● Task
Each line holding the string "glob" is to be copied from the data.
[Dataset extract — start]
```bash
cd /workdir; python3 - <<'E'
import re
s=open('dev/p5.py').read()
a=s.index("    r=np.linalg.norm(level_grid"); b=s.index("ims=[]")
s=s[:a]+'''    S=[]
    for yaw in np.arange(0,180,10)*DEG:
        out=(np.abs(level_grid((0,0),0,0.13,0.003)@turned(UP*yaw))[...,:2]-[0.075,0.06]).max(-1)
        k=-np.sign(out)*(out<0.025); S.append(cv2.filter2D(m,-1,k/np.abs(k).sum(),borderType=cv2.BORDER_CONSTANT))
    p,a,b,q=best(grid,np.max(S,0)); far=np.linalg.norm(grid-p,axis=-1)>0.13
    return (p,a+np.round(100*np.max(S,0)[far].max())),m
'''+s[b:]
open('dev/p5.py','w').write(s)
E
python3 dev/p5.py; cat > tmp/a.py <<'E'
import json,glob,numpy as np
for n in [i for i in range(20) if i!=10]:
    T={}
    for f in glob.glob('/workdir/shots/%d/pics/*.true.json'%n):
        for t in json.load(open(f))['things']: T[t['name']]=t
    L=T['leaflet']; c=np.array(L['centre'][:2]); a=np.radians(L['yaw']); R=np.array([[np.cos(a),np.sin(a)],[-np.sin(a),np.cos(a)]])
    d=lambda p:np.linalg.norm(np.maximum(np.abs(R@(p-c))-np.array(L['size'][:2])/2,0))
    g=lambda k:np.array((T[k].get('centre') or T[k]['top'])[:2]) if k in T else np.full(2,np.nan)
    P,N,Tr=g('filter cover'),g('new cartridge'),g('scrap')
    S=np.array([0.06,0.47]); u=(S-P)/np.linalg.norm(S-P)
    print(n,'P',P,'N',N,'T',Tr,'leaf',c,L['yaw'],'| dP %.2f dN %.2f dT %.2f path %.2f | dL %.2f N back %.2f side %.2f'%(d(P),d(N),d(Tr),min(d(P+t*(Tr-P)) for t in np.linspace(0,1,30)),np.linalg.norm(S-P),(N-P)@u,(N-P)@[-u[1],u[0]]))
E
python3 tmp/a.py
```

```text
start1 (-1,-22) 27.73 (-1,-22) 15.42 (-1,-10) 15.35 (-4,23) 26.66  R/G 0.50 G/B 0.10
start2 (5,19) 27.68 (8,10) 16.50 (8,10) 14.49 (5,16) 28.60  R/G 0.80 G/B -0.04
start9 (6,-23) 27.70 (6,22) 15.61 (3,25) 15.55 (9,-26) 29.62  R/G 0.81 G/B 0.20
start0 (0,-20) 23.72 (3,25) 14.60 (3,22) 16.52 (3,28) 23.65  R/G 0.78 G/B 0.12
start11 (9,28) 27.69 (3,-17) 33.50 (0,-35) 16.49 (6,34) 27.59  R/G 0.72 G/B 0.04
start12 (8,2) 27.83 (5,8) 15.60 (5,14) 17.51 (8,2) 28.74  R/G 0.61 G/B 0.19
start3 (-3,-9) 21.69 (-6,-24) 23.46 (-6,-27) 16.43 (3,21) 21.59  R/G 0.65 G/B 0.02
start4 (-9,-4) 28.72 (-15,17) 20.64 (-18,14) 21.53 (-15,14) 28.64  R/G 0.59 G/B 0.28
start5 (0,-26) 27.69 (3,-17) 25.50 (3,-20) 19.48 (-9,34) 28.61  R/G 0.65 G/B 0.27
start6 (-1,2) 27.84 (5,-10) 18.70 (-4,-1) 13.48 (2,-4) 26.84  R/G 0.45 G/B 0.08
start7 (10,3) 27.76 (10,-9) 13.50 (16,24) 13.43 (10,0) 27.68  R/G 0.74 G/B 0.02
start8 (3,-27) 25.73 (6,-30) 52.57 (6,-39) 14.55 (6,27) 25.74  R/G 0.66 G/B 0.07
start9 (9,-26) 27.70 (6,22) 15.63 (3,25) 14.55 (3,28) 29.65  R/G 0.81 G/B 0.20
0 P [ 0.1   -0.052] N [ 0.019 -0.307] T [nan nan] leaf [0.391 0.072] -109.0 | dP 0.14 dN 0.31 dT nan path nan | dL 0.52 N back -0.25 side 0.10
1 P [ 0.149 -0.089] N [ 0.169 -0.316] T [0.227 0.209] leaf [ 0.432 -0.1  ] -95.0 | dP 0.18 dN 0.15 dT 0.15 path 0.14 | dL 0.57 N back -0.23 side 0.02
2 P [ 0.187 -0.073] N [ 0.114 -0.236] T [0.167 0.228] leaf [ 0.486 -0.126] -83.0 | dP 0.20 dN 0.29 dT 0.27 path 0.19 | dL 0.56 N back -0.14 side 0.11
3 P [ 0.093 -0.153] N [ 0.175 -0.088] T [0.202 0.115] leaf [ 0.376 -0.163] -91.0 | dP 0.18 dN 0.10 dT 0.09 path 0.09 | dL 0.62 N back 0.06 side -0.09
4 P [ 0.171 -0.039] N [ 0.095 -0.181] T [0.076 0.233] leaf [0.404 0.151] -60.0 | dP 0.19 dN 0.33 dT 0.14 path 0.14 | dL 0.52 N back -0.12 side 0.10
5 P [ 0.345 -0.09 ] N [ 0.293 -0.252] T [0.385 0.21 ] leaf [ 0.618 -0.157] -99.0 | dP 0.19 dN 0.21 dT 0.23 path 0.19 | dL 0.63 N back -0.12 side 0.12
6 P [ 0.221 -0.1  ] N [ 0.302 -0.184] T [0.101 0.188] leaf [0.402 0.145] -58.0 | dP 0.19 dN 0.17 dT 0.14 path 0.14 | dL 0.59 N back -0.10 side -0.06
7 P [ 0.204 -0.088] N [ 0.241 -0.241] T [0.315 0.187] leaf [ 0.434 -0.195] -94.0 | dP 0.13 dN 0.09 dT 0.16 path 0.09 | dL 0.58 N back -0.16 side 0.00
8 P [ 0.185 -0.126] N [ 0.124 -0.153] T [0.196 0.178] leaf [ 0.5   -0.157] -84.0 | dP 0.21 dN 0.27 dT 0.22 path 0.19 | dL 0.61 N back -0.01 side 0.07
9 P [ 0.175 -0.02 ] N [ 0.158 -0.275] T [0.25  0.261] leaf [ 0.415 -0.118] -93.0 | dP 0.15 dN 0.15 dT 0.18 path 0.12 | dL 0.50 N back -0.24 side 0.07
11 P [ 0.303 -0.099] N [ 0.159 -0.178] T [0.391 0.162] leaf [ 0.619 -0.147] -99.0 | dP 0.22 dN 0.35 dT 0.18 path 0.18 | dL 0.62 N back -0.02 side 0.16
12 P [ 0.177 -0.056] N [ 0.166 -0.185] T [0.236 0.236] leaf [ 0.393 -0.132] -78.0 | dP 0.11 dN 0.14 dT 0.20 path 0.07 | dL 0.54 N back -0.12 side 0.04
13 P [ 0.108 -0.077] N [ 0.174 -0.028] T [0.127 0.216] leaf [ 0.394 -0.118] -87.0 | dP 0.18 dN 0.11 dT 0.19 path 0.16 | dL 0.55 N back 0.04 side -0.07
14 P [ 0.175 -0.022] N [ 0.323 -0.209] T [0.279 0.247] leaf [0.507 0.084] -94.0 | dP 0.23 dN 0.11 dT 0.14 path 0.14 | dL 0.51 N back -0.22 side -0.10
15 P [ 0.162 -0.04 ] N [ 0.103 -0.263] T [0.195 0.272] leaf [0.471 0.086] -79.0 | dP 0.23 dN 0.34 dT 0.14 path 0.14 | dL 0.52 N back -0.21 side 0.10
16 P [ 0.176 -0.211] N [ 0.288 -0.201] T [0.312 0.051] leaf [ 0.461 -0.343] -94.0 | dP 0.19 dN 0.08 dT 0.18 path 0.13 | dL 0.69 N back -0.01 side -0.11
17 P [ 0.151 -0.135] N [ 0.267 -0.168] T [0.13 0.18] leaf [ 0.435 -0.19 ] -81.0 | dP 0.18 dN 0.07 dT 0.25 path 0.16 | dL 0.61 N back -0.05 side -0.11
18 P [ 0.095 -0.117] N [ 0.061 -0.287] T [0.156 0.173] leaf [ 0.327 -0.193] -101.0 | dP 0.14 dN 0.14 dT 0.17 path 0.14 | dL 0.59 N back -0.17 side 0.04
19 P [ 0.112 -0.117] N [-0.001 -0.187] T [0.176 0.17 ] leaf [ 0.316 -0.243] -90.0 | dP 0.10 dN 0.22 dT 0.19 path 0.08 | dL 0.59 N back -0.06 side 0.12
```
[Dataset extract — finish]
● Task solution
import json,glob,numpy as np
    for f in glob.glob('/workdir/shots/%d/pics/*.true.json'%n):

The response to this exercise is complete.